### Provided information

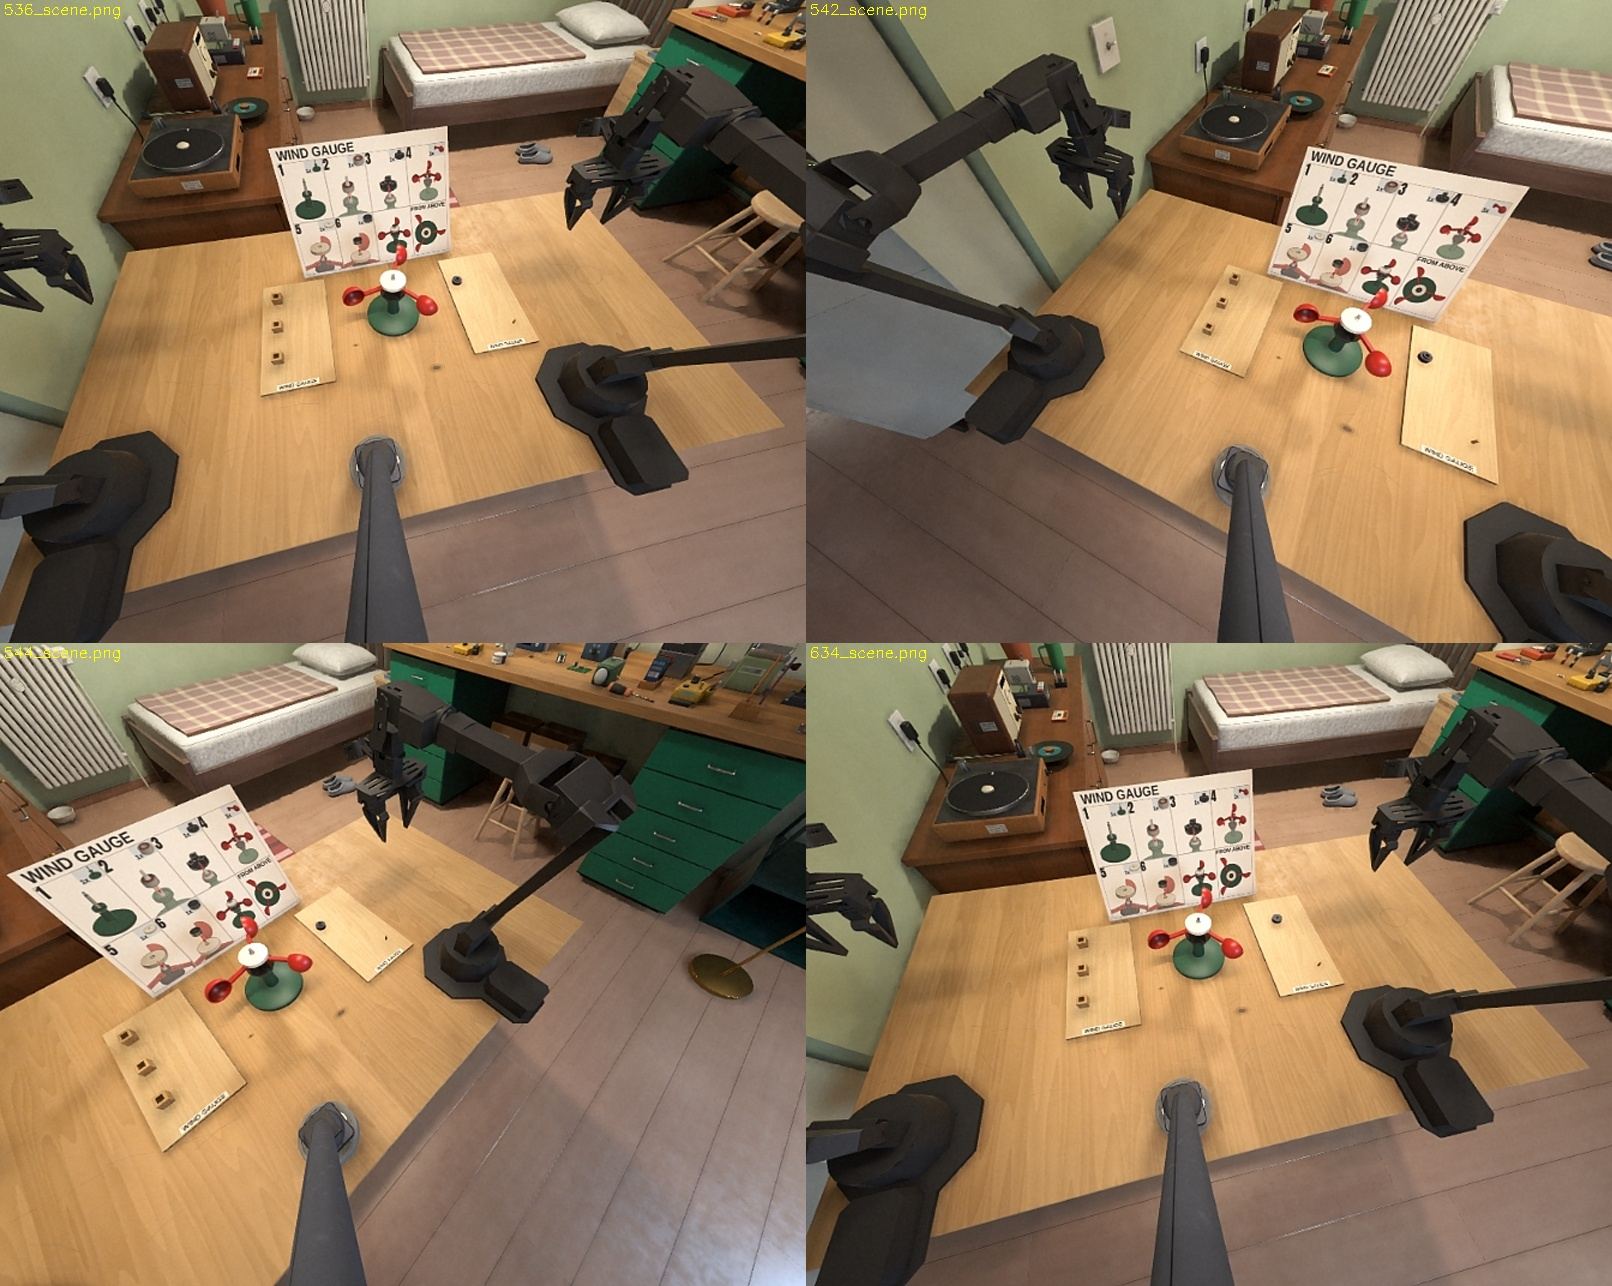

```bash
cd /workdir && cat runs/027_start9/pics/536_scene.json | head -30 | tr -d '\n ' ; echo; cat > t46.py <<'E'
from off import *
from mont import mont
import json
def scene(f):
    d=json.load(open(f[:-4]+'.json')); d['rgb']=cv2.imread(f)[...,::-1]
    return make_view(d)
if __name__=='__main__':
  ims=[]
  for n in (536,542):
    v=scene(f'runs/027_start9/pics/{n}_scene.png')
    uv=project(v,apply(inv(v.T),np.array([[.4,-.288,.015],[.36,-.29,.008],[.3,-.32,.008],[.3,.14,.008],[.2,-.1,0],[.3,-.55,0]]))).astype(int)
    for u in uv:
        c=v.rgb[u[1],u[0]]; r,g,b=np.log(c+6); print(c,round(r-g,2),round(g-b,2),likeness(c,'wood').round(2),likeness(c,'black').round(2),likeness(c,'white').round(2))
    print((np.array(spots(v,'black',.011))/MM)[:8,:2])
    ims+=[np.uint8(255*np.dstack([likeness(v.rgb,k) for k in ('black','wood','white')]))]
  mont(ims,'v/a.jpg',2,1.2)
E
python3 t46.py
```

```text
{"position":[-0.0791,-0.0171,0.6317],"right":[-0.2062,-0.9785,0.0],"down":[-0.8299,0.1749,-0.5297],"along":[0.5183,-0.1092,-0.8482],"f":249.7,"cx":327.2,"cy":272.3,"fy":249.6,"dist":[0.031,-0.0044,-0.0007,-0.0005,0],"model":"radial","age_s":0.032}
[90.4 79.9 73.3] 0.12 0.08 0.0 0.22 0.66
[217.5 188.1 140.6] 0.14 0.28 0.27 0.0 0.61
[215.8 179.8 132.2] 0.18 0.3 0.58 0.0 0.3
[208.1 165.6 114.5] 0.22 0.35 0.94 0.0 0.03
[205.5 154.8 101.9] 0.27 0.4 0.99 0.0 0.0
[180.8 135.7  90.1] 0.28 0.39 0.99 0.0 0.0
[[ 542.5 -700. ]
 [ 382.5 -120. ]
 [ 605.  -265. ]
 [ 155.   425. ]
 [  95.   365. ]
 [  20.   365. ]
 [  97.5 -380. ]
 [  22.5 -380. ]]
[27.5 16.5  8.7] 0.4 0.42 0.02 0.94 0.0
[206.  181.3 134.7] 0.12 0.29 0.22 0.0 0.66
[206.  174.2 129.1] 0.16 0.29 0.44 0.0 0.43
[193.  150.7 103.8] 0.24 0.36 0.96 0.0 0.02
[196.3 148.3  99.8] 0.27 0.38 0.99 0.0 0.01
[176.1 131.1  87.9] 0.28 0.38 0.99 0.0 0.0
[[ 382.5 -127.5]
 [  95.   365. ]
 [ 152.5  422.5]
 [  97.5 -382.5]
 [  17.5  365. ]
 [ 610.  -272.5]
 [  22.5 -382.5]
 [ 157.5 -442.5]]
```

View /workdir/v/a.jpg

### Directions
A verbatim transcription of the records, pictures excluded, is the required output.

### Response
```bash
cd /workdir && cat runs/027_start9/pics/536_scene.json | head -30 | tr -d '\n ' ; echo; cat > t46.py <<'E'
from off import *
from mont import mont
import json
def scene(f):
    d=json.load(open(f[:-4]+'.json')); d['rgb']=cv2.imread(f)[...,::-1]
    return make_view(d)
if __name__=='__main__':
  ims=[]
  for n in (536,542):
    v=scene(f'runs/027_start9/pics/{n}_scene.png')
    uv=project(v,apply(inv(v.T),np.array([[.4,-.288,.015],[.36,-.29,.008],[.3,-.32,.008],[.3,.14,.008],[.2,-.1,0],[.3,-.55,0]]))).astype(int)
    for u in uv:
        c=v.rgb[u[1],u[0]]; r,g,b=np.log(c+6); print(c,round(r-g,2),round(g-b,2),likeness(c,'wood').round(2),likeness(c,'black').round(2),likeness(c,'white').round(2))
    print((np.array(spots(v,'black',.011))/MM)[:8,:2])
    ims+=[np.uint8(255*np.dstack([likeness(v.rgb,k) for k in ('black','wood','white')]))]
  mont(ims,'v/a.jpg',2,1.2)
E
python3 t46.py
```

```text
{"position":[-0.0791,-0.0171,0.6317],"right":[-0.2062,-0.9785,0.0],"down":[-0.8299,0.1749,-0.5297],"along":[0.5183,-0.1092,-0.8482],"f":249.7,"cx":327.2,"cy":272.3,"fy":249.6,"dist":[0.031,-0.0044,-0.0007,-0.0005,0],"model":"radial","age_s":0.032}
[90.4 79.9 73.3] 0.12 0.08 0.0 0.22 0.66
[217.5 188.1 140.6] 0.14 0.28 0.27 0.0 0.61
[215.8 179.8 132.2] 0.18 0.3 0.58 0.0 0.3
[208.1 165.6 114.5] 0.22 0.35 0.94 0.0 0.03
[205.5 154.8 101.9] 0.27 0.4 0.99 0.0 0.0
[180.8 135.7  90.1] 0.28 0.39 0.99 0.0 0.0
[[ 542.5 -700. ]
 [ 382.5 -120. ]
 [ 605.  -265. ]
 [ 155.   425. ]
 [  95.   365. ]
 [  20.   365. ]
 [  97.5 -380. ]
 [  22.5 -380. ]]
[27.5 16.5  8.7] 0.4 0.42 0.02 0.94 0.0
[206.  181.3 134.7] 0.12 0.29 0.22 0.0 0.66
[206.  174.2 129.1] 0.16 0.29 0.44 0.0 0.43
[193.  150.7 103.8] 0.24 0.36 0.96 0.0 0.02
[196.3 148.3  99.8] 0.27 0.38 0.99 0.0 0.01
[176.1 131.1  87.9] 0.28 0.38 0.99 0.0 0.0
[[ 382.5 -127.5]
 [  95.   365. ]
 [ 152.5  422.5]
 [  97.5 -382.5]
 [  17.5  365. ]
 [ 610.  -272.5]
 [  22.5 -382.5]
 [ 157.5 -442.5]]
```

View /workdir/v/a.jpg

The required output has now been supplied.